To program the dits and dahs I assigned a time duration of milliseconds to each of them. 100ms for dit and 300ms for dah. Then I simple utilized the delay function to set the timing for switching the embedded LED on the board ON and OFF to communicate each letter. The word I have programmed is 'help'. I got the morse code for each letter from the International Morse Code sheet attached above.



The Serial Monitor is an essential tool when creating projects with Arduino. It can be used as a debugging tool, testing out concepts or to communicate directly with the Arduino board.
My aim here was to switch the embedded LED- ON and OFF via user input on Serial Monitor. To keep things simple and quick: If the user enters the number *1* the LED is switched *ON* and if *0* is entered, the LED is switched *OFF*. The code was written in the following steps:
1. A new Arduino IDE software window was opened.

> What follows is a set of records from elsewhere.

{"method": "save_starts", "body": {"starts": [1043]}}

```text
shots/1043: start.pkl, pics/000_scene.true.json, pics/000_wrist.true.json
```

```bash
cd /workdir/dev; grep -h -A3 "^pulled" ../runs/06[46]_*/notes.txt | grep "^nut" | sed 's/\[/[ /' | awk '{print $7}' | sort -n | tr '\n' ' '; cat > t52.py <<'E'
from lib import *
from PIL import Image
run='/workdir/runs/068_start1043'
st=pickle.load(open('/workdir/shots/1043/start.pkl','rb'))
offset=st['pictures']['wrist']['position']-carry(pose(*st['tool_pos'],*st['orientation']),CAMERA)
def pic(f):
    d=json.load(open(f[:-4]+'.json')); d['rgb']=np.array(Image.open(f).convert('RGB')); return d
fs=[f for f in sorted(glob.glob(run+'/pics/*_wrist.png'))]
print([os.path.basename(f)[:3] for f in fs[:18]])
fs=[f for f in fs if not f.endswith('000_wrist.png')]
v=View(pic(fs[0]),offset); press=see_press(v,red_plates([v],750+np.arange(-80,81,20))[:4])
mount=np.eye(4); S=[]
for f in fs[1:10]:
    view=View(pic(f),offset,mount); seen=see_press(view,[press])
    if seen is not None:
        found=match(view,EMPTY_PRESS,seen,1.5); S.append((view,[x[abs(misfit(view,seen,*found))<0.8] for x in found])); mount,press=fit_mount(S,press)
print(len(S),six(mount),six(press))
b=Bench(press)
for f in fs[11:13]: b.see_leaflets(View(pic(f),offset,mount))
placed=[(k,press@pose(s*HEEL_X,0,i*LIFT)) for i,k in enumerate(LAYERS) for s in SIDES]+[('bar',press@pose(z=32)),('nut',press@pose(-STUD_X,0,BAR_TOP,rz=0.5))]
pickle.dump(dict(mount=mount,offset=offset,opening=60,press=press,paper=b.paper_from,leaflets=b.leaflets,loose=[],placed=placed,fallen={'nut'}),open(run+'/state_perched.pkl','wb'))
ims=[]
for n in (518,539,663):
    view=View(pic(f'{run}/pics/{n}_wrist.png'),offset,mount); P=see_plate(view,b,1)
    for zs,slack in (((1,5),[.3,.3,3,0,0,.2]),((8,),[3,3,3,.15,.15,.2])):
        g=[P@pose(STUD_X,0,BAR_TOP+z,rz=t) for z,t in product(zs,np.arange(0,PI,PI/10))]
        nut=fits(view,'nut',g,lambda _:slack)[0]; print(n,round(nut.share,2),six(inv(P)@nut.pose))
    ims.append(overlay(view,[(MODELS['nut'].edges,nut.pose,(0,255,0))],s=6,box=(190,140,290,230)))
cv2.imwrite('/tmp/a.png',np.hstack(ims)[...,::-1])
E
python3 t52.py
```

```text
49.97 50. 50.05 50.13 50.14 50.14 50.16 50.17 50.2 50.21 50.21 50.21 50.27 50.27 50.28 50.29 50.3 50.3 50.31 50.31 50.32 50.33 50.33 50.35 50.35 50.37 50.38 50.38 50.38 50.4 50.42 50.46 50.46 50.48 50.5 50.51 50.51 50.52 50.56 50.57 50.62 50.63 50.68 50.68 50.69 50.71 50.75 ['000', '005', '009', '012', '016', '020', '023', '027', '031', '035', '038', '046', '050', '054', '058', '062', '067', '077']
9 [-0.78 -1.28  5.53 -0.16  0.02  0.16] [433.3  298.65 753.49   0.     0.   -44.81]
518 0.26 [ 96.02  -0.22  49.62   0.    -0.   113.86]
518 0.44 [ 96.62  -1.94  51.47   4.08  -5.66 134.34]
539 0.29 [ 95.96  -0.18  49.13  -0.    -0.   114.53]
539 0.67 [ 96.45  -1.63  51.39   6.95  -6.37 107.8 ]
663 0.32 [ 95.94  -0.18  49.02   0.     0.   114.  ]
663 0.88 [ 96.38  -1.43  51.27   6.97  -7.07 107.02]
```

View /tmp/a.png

2. The embedded LED is connected to pin 13 on the board so I initialized that first.
3. Then I initialized a variable called "entry" to which the user inputs (1/0) would be assigned in loop.
4. In void setup (), I set the embedded LED pin as output.
5. Then I configured to communicate with the computer by setting up the Baud Rate, which is done by writing Serial.begin(9600);. Here, the 9600 represents the baud rate, which is the maximum bits per seconds that can be transferred.
6. In void loop (), 'if' statement is used to read any data that will be entered on to the serial monitor. Serial.available returns the number of characters that have been received and are ready to be read. This line is making sure that you don't run that bit of code unless there is actually some serial data there that is ready to read. Inside this if statement, the 'entry' variable is called and Serial.read() is used to read the characters that will be assigned to it from the serial stream.
7. Then using the 'if-else if' statement I coded the output of the LED on pin 13. digitalWrite() writes a HIGH or a LOW value to a digital pin. If the pin has been configured as an OUTPUT with pinMode() , its voltage will be set to the corresponding value: 5V (or 3.3V on 3.3V boards) for HIGH , 0V (ground) for LOW. Another important thing to note in the code is that, in C language, the equality is represented with double equal (==) signs while assigning a value to the variable is represented with a single equal (=) sign.
Lastly, I wrote the if-else if code as, if the variable 'entry' is equal to (==) 1, the LED should be turned ON. else if the variable 'entry' is equal to (==) 0 the LED should be turned OFF.
8. Then I clicked on Compile option on the left of Upload option. I don't think it is mandatory but it is like a final check for any errors in the code so I did that.
9. With my Arduino Board connected to my laptop and the software, I clicked on Upload option and also opened the Serial Monitor window on the side.

NOTE: Since I was working with C language after a very long time, I initially wrote the code with the help of this tutorial to ease my performance anxiety =p and once it worked successfully, I then studied each statement individually to understand the code as a whole.